Одно за другим, постепенно, с трудом усваивала Ребекка новые понятия, и эта трудная душевная работа делала ее не по годам взрослой.
Когда она брала свое рукоделие и присаживалась возле тети Джейн на кухне, тетя Миранда, сидя у окна в гостиной, вела наблюдение. Иногда, если солнце особенно палило, они располагались с работой на боковом крыльце, где клематисы и немецкая жимолость создавали тень. Отрез коричневой в полоску материи казался Ребекке бесконечно длинным. Шитье давалось ей тяжело. То нитка выдергивалась из иглы, то наперсток закатывался в заросли жасмина и пальцы оказывались исколоты. Она никак не могла ровно соединить края, чтобы сохранялся узор, и ткань у нее все время морщила.
Ребекка полировала иголки «наждачными» листьями клубники, чтобы они не так скрипели, но это мало помогало. Потребовалось все терпение тети Джейн, чтобы приучить пальцы Ребекки к иголке. Эти пальцы так ловко справлялись с карандашами, ручками, кисточками, однако в обращении с иголкой — столь миниатюрным, деликатным «орудием труда» — они сразу становились окаменело-неуклюжими.

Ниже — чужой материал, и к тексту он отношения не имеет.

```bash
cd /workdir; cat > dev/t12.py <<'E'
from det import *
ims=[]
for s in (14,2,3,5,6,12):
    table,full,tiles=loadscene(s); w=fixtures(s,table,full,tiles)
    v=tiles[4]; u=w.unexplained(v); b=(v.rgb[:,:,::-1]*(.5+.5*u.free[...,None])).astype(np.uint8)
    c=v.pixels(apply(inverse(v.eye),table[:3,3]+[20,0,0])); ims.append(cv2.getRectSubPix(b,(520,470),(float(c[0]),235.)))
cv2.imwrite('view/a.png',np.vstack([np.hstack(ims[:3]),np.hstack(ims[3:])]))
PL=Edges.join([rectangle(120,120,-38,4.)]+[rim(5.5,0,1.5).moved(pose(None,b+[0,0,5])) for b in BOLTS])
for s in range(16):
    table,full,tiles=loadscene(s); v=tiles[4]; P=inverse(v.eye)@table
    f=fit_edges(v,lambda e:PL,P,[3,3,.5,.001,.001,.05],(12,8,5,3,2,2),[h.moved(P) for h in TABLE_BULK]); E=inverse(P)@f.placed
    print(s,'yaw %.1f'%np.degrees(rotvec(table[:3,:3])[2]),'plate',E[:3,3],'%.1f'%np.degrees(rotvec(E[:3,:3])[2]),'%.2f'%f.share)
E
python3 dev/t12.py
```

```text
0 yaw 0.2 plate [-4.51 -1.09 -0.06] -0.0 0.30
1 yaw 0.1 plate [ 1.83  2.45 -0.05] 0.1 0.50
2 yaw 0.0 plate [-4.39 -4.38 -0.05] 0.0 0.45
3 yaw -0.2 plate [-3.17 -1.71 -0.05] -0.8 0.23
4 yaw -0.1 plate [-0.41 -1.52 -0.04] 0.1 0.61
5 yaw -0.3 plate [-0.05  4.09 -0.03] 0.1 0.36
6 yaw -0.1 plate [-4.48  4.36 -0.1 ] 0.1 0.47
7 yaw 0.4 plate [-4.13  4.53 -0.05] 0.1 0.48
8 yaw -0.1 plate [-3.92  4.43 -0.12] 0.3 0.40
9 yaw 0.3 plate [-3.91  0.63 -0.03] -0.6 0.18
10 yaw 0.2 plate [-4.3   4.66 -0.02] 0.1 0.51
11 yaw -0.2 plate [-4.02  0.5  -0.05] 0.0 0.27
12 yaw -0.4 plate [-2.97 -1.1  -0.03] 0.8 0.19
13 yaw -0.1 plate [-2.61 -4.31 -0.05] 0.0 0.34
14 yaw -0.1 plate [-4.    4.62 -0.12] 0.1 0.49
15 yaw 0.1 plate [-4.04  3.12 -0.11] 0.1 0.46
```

Когда первое изделие Ребекки — коричневое в полоску платье — было завершено, девочка выбрала удобный, как ей показалось, момент, чтобы спросить у тети Миранды, нельзя ли для следующего платья взять какую-нибудь другую материю.
— Я специально купила коричневый материал, — отрезала тетя Миранда. — Его тебе хватит еще на два новых платья, причем останется еще и на новые рукава, и на то, чтобы со временем надставить. Надо экономить.
— Я понимаю. Но мистер Ватсон говорит, что он может взять часть материи назад, а взамен дать розовую или голубую за туже самую цену.
— Ты что, спрашивала?
— Ну, да.
— А ты знаешь, что тебе этого делать не следует?
— Так получилось, что я помогала Эмме Джейн выбрать передник. И подумала, что вам безразлично, в каком я буду ходить платье. А мистер Ватсон говорит, что розовая материя стирается так же хорошо, как и коричневая. Ее даже можно кипятить — она не линяет.
— Оказывается, мистер Ватсон разбирается в прачечном деле. Я вообще не одобряю, когда девочки одеваются в модные цвета. Хорошо, давай спросим, что думает на этот счет Джейн.
— По-моему, лучше, если у Ребекки будет три платья — коричневое, розовое и голубое, — отвечала тетя Джейн. — Ей же скучно все время шить из одного коричневого. И потом, в коричневом платье с белым фартуком у нее вид как у воспитанницы приюта. Ей совершенно не идет.
— Красота не во внешности, а в делах. Ребекка, разумеется, вечно будет огорчаться из-за того, что она не так выглядит. Это курам на смех! Она тщеславна, как павлин!
— Она совсем юная, и ее должно привлекать все яркое. Вспомни себя в ее возрасте.
— Ты в ее годы была просто глупышкой, Джейн.
— И слава Богу, что я была глупышкой! Хорошо бы мне и в старости сохранить хоть крупицу моей юной глупости!